My first few days at UVic were dreadful. I was unimpressed when my very first lecture had maybe 250 students and the lecturer introduced herself as "Professor Venn" (no first name). I had to remember that I am just a student number, just a barcode, a drop in the rain storm that waters this campus. Old acquaintances from labs and lectures didn't seem to recognize me. I felt invisible. It stung.

But luckily UVic isn't very big, and by now I've bumped into almost all of my old friends, and have made a number of new ones. I have people to sit beside in my classes and I feel good strolling around campus.

I DO have too much to juggle, and I feel like I just have to accept that I'm going to lose track and forget things. I've already lost a coursepack, my agenda, and a lab notebook, and I've forgotten one assignment deadline, a violin lesson and my lab coat (twice).
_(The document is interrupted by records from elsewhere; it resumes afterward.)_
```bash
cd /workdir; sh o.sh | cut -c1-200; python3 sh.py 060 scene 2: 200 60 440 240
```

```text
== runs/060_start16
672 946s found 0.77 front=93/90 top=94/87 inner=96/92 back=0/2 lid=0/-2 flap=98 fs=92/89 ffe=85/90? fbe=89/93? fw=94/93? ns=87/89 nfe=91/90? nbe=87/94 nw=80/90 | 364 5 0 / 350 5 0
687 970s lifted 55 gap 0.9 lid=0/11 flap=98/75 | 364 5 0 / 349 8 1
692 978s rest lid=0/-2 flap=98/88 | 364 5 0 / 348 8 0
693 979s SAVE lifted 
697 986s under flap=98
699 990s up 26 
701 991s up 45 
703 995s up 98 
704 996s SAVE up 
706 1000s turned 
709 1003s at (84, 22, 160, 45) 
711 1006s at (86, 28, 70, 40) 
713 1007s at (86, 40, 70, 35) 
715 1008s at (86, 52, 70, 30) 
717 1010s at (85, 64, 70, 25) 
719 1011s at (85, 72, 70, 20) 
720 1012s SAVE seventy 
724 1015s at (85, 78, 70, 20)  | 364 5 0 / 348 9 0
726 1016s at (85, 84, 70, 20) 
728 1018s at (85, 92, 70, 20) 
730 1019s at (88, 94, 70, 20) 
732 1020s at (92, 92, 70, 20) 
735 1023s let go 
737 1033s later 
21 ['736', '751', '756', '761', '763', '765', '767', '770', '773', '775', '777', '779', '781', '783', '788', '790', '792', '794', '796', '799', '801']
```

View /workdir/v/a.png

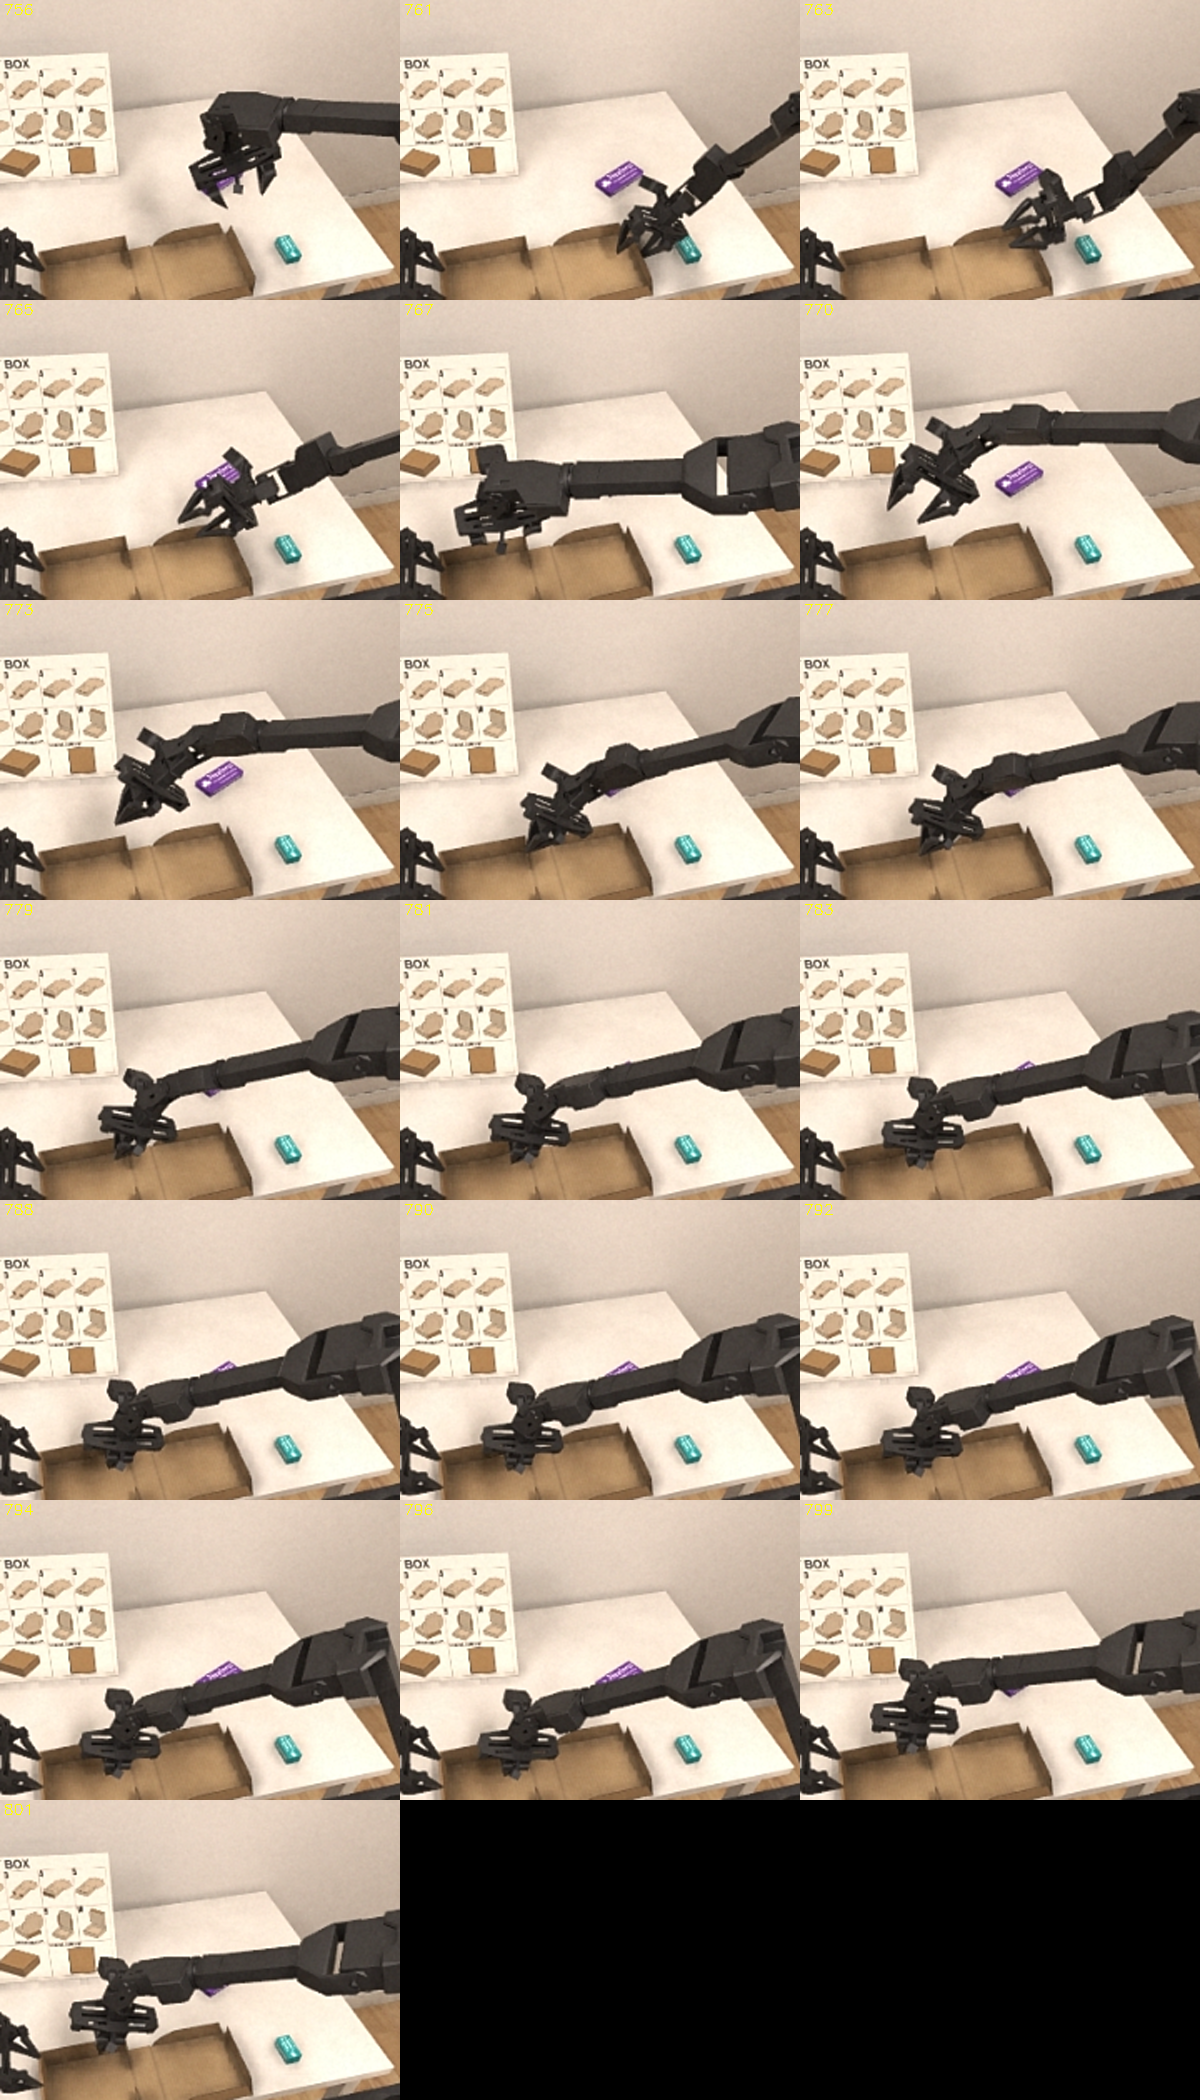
And while I'm aware that I have several big midterms next week, I'm not exactly sure when they are.

Oh, and then there's the work VISA application for Switzerland, which I haven't started (I just got my passport today, and if you're trying to get a Canadian passport right now, I'm sure you can appreciate the stuggle). I need to learn to drive standard before May. I'm volunteering 4 hours a week sorting aquatic inverts for a fellow doing his Masters, and then one day every month at the Marine Ecology Station in Sidney. And at some point I promised our co-op coordinator I'd write up a side-report...and speaking of co-op I have work leftover from my last co-op term with Agriculture Canada in Agassiz, BC. I was working on a spider identification project (really really neat actually - I found a lot of introduced species that have never been reported in Canada before - but if you get me stared about that I won't shut up), and I have more labwork and writing to do to get that off the ground so that it can go into a journal (and be my very first scientific publication, woo!). Oh! And for any of you U*Uers who know the lingo, I'm leading an LDC for YRUU in Ohio in March, and my C*LDC was more than two years ago and I have to blow dust off ye olde LDC guide and prep for that one. I have my plane tickets and a passport though. And at some point I have to go donate blood, because it's been year(s) since I've been anaemic and I should do that.

So maybe that was more a to-do list for me than it was an interesting thing for you to read, but I'm posting it anyway.

In a way this is a life-style test. It's a test to see if I can la-dee-da through a very difficult semester, if pure curiousity and intrinsic enjoyment of school subjects will carry me through, if I can beat rote memorization with deeper comprehension, if everything will just fall into place if I let it be.

Maybe I should set up a betting pool? Will she drop out of her courses? Will she make it through? Any takers?

I'm living in an apartment in Vic West and I love it. I live with Anna (a wonderful woman I met through Capital U*U - and if you wanna look up U*U I recommend googling or wikiing "Unitarian Universalist") and two cats. I have a big bedroom, I live really close to the ocean on two sides and a nice coffee shop and I LOVE my 45 min direct bus ride because the buses are double-decker and I can sit on the top and get one of three much needed things: (1) time to study, (2) time to sit and think, (3) time to visit with people.




(Spiral cafe - local joing with live band; the gorge by my house; apartment across the street with palm trees, gotta love Victown)

When asked 'how are you' I say 'good,' because it's an average. I'm a bit of a roller coaster: I might be dancing one minute, without a care, and the next I'm pulling out my hair and twitching with anxiety. I feel very vulnerable to the littlest comment or action or change in the wind (for better or worse).

So overall, I'm good. Busy (or at least I should be busy), but good. Occasionally on-the-edge-of-nervous-breakdown-give-me-more-coffee-or-please-don't-give-me-another-drop-I-just-might- but then I'm in love with a cloud or something sparkly and life is good.